Aucun pays comparable à la Suisse n’abrite un secteur financier aussi important. Le risque n’en est que plus démesuré. Le bilan cumulé des deux grandes banques helvétiques représente plus de six fois le produit intérieur brut (PIB) du pays. Le sauvetage de l’UBS a montré que des moyens gigantesques sont nécessaires lorsqu’il s’agit d’aider l’une d’elles, ne serait-ce que partiellement. Pour protéger l’économie suisse, il faut donc prendre des mesures afin d’empêcher qu’une nouvelle crise bancaire n’éclate et, en particulier, qu’une grande banque ne se retrouve insolvable.

 

Une des principales causes de l’actuelle crise bancaire sont les bonus excessifs versés aux managers – notamment la rémunération des cadres supérieurs sous forme d’actions et d’options. Ils sont en effet incités à prendre d’énormes risques pour les valoriser. Ainsi, la direction de l’UBS a racheté depuis 2000 pour plus de 30 milliards de francs d’actions, au lieu de constituer des réserves, qui ont fait défaut lorsque la crise a accumulé les pertes. Les mesures annoncées à ce jour pour décourager de pareilles motivations sont beaucoup trop molles. Le plus efficace serait de verser des salaires fixes modérés. Les systèmes de bonus-malus ont échoué. Avant la crise déjà, une part considérable de la rémunération des managers était versée sous forme de participations de collaborateur liées à des avantages fiscaux. Cela n’a pas empêché des transactions très risquées.

Plus de fonds propres

Il est très difficile d’évaluer les risques. En plus de prescriptions relatives aux fonds propres, complexes et axées sur les risques, il faut des instructions «applicables en tout temps» quant au volume du capital propre dont les grandes banques doivent disposer. Le taux de levier introduit par la Commission fédérale des banques (CFB) est une réponse à ce problème. Pour protéger l’économie suisse, les grandes banques doivent détenir suffisamment de fonds propres pour pouvoir affronter d’importantes pertes. Il y a lieu de se demander si les nouvelles règles de la CFB en la matière répondront à ces exigences. Si une banque qui doit payer des primes de risque considérables sur le marché des capitaux satisfait déjà aux nouveaux critères, c’est que ces prescriptions sont manifestement trop modérées. Ou on les renforce ou, si ce n’est pas possible, on étudie d’autres mesures afin de réduire le risque que les grandes banques font courir à l’économie suisse – comme le cloisonnement de certains secteurs bancaires.

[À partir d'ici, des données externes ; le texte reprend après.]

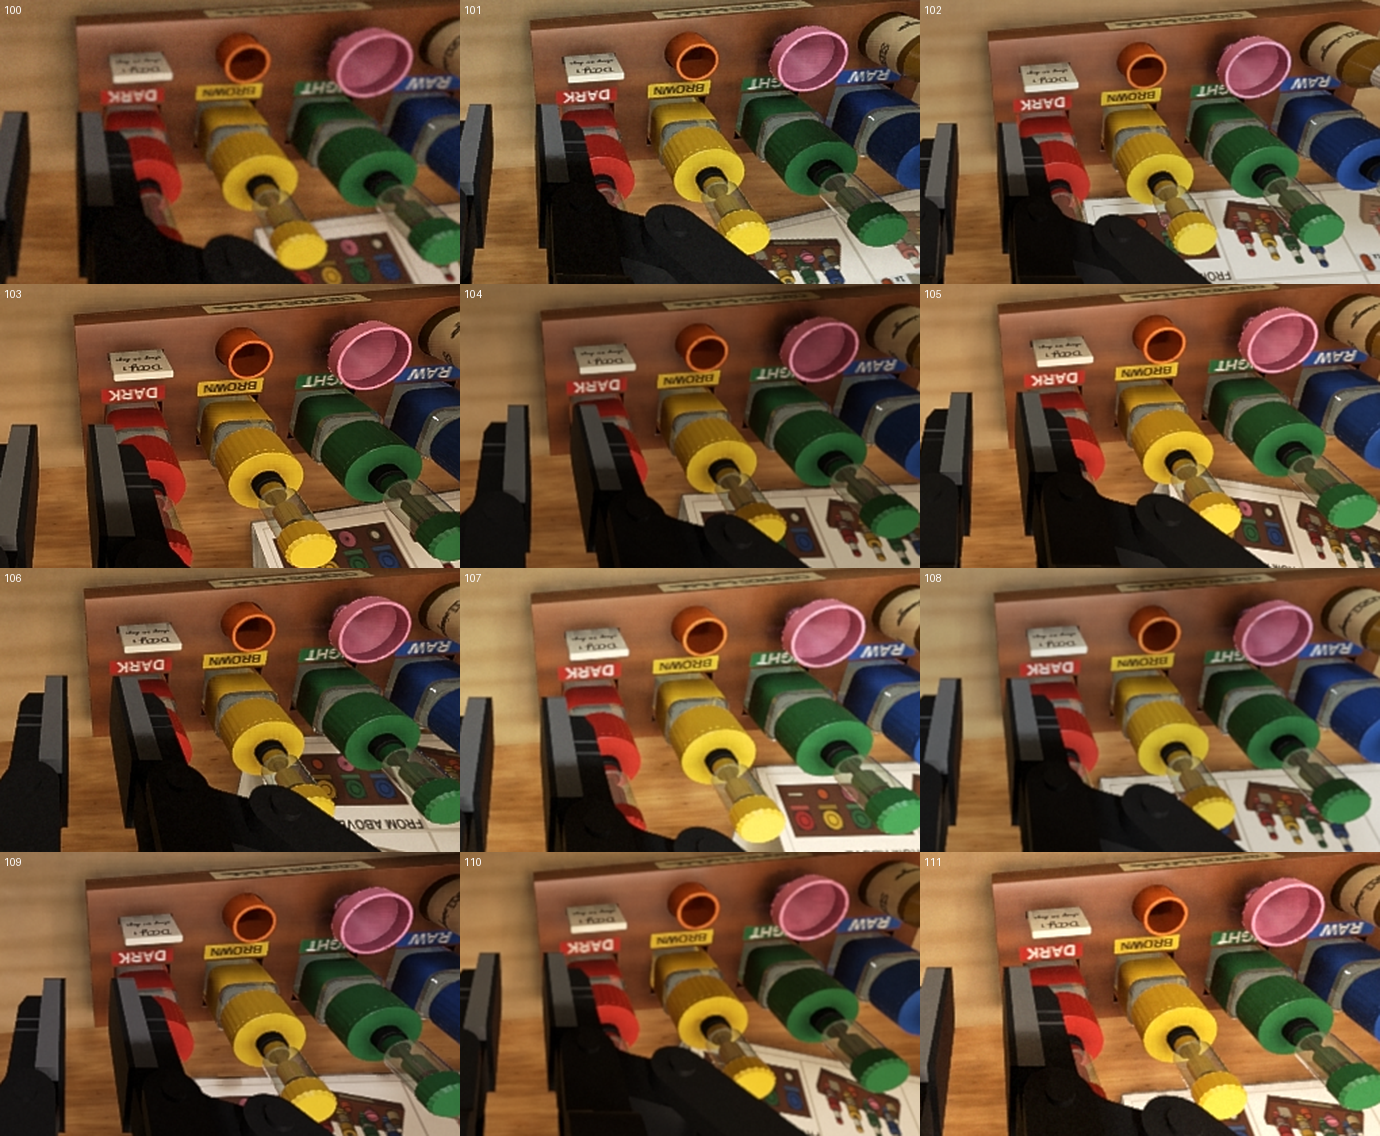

Un grand besoin de régulation

La crise bancaire pose des questions fondamentales sur l’actuel système financier. Ces dernières années, le volume des diverses catégories de titres peu ou pas régulés (produits dérivés, titrisations…) a véritablement explosé. Par exemple, le secteur des couvertures sur défaillance («Credit Default Swaps») a atteint en peu d’années un volume quatre fois supérieur au PIB américain. Ces titres recèlent des risques parfois considérables pour l’économie. Or actuellement, on ignore s’ils sont compensés de quelque manière que ce soit. Ajoutons-y les bulles spéculatives qui, sur les marchés des valeurs, sont manifestement plus fréquentes dans un contexte de faible inflation. Même si l’on peut prouver l’utilité économique de certains titres et, surtout, de catégories de produits dérivés, le besoin de régulation n’en demeure pas moins très important. Un renforcement de la réglementation augmenterait aussi les coûts de transaction, ce qui diminuerait vraisemblablement la formation de bulles spéculatives. Un autre problème provient des agences de notation. Leurs évaluations sont des biens publics, alors que, paradoxalement, elles sont privées et mandatées par les entreprises elles-mêmes. De ce point de vue, des agences publiques liées à une institution internationale (p. ex. le FMI) représenteraient une bien meilleure solution. Le contrôle des banques est absolument insuffisant. Il doit bénéficier de ressources supplémentaires et d’une indépendance maximale par rapport aux établissements surveillés. Il est important de renforcer la protection des déposants; ceci vaut également pour les comptes de libre passage.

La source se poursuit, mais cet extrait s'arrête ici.